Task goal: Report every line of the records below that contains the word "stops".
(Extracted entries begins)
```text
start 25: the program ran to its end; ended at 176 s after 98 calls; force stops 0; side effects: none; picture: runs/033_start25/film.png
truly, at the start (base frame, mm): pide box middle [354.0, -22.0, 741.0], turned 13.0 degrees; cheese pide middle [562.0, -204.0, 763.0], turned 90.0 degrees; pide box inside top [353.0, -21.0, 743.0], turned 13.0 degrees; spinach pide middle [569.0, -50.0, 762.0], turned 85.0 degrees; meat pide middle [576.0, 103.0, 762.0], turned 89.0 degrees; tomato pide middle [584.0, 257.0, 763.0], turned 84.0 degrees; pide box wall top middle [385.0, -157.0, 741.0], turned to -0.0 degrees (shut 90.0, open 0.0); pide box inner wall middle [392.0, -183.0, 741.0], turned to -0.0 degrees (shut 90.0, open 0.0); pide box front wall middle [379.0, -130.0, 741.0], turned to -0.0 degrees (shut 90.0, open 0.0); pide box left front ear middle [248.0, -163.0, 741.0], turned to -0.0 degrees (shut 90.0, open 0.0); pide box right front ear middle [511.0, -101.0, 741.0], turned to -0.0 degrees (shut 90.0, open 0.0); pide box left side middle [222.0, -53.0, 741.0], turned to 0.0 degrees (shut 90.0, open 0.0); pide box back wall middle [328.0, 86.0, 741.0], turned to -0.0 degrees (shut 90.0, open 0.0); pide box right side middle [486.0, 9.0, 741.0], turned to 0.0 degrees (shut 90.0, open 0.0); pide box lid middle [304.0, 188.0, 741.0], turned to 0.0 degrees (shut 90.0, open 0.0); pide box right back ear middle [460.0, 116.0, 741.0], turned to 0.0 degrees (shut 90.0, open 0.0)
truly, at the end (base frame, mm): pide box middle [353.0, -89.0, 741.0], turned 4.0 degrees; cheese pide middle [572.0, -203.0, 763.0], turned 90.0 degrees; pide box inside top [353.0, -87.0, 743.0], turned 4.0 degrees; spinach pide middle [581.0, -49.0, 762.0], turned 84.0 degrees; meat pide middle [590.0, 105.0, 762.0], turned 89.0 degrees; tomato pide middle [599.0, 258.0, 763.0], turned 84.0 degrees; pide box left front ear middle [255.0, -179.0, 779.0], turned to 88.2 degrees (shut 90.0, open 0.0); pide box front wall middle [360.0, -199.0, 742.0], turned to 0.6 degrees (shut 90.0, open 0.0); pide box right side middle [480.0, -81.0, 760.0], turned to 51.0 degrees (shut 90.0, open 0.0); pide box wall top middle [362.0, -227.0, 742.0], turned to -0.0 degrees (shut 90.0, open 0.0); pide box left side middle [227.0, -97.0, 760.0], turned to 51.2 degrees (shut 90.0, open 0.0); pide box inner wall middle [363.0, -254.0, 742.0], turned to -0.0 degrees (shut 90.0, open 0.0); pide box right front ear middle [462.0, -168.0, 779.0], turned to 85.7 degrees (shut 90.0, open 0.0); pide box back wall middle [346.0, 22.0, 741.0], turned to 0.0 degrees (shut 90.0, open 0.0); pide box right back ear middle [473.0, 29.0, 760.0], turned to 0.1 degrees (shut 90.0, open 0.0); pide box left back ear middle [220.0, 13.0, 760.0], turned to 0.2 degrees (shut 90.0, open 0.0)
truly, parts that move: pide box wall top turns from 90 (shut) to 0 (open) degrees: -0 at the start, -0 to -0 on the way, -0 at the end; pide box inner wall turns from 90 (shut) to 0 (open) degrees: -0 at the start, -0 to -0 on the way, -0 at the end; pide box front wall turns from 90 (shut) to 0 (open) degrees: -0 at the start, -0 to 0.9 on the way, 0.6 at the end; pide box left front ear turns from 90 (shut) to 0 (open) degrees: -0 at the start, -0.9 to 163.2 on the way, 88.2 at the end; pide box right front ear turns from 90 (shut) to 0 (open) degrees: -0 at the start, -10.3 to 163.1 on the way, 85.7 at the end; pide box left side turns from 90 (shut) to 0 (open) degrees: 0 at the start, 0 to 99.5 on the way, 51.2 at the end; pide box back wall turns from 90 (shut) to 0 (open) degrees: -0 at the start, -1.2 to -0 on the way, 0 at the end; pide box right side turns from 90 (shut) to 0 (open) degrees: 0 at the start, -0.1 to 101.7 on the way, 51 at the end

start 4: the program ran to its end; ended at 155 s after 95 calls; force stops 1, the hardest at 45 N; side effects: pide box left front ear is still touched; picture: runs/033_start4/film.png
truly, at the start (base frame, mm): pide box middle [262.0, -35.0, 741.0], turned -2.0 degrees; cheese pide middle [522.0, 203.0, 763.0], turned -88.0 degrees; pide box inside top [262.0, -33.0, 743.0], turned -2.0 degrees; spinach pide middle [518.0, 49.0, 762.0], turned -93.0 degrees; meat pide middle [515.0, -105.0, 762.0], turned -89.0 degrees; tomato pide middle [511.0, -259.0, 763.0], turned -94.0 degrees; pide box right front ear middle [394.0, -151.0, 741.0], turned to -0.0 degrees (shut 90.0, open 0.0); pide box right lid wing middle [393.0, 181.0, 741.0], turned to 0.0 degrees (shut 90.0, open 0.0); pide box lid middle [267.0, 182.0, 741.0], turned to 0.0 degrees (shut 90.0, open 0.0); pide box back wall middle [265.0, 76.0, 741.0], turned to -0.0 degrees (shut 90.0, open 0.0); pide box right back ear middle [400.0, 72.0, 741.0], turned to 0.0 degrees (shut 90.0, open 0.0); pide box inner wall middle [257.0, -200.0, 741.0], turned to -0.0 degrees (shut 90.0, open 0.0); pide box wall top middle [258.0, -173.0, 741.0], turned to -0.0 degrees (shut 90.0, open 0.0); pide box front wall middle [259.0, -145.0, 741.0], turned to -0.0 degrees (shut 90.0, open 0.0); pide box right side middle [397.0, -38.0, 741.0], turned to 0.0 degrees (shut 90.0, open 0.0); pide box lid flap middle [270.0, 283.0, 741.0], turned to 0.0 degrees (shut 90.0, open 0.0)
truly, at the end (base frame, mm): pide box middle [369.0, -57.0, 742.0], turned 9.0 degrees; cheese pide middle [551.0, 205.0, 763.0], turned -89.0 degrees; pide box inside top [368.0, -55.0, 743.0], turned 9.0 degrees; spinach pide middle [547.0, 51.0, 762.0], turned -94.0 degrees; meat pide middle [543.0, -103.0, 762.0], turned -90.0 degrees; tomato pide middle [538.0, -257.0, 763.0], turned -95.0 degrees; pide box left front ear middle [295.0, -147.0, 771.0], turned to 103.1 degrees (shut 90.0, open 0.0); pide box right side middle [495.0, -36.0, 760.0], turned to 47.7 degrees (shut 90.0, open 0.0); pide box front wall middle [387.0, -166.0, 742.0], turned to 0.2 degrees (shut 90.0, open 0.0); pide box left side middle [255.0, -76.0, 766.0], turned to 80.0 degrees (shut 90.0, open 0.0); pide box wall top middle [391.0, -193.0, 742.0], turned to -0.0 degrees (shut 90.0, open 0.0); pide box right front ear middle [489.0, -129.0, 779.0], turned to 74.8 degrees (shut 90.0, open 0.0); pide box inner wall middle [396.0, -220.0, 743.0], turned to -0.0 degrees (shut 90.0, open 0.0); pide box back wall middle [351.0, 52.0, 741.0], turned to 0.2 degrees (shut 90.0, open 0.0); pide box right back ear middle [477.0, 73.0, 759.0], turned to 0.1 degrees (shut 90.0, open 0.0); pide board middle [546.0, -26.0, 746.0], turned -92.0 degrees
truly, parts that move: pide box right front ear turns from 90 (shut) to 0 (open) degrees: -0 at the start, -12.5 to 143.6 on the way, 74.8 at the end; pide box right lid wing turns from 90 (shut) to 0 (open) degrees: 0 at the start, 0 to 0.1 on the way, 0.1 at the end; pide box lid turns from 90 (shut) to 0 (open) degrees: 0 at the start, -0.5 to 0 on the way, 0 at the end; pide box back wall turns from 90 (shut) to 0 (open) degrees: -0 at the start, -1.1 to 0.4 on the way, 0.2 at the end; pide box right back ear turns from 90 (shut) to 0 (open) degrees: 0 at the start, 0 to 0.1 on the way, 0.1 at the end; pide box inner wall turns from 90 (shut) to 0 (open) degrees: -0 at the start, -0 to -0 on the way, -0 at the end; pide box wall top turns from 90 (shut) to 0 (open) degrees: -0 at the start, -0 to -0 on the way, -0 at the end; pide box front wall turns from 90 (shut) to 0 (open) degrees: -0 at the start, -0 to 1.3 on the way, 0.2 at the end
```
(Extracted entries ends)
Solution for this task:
start 25: the program ran to its end; ended at 176 s after 98 calls; force stops 0; side effects: none; picture: runs/033_start25/film.png
start 4: the program ran to its end; ended at 155 s after 95 calls; force stops 1, the hardest at 45 N; side effects: pide box left front ear is still touched; picture: runs/033_start4/film.png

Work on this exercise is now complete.